Hoy hace diez años, a las 11 de la mañana del día 29 de abril del 2011, Catherine Middleton, aquí conocida como Catalina aunque para el mundo entero sea Kate, bajaba de un Rolls-Royce Phantom enfrente de la abadía de Westminster vestida con un impresionante vestido diseñado por Sarah Burton para la firma Alexander McQueen.

Llevaba una especie de corsé en satén y encaje excesivamente ceñido, una gran falda de vuelo —"para imitar una flor que se abre"— y una cola de tres metros que tendría que haber sido, mínimo, un metro más larga (no llegaría a cubrir los escalones del altar y no quedaría bien en las fotografías del gran día).

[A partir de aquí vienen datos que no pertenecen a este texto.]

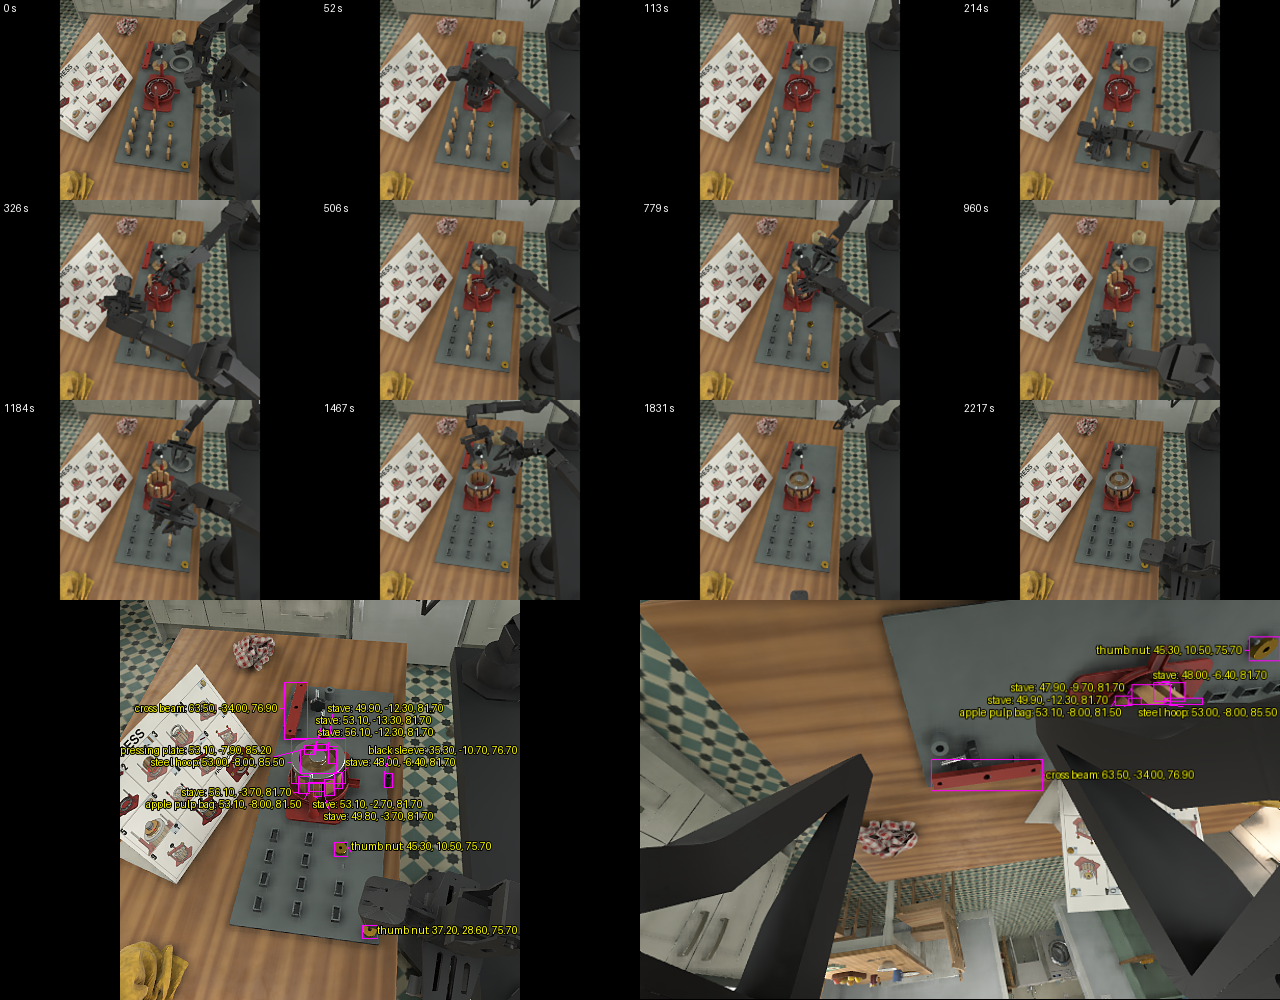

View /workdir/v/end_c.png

El ramo, un discretísimo bouquet, estaba compuesto por lirios del valle (la flor favorita de la Reina de Inglaterra), mirto (tradicional en todas las novias reales desde los tiempos de la reina Victoria) y jacintos blancos (que simbolizan el cariño y el gozo del corazón).

Isabel II le había dejado la Halo Tiara, hecha por Cartier en 1936; sus padres le habían regalado los pendientes de diamantes que llevaba; y su prometido le había dado el anillo de compromiso más icónico de la historia: el famoso zafiro de 12 quilates rodeado de 14 diamantes que la joyería londinense Garrard creó para Diana de Gales, la malograda madre de Guillermo.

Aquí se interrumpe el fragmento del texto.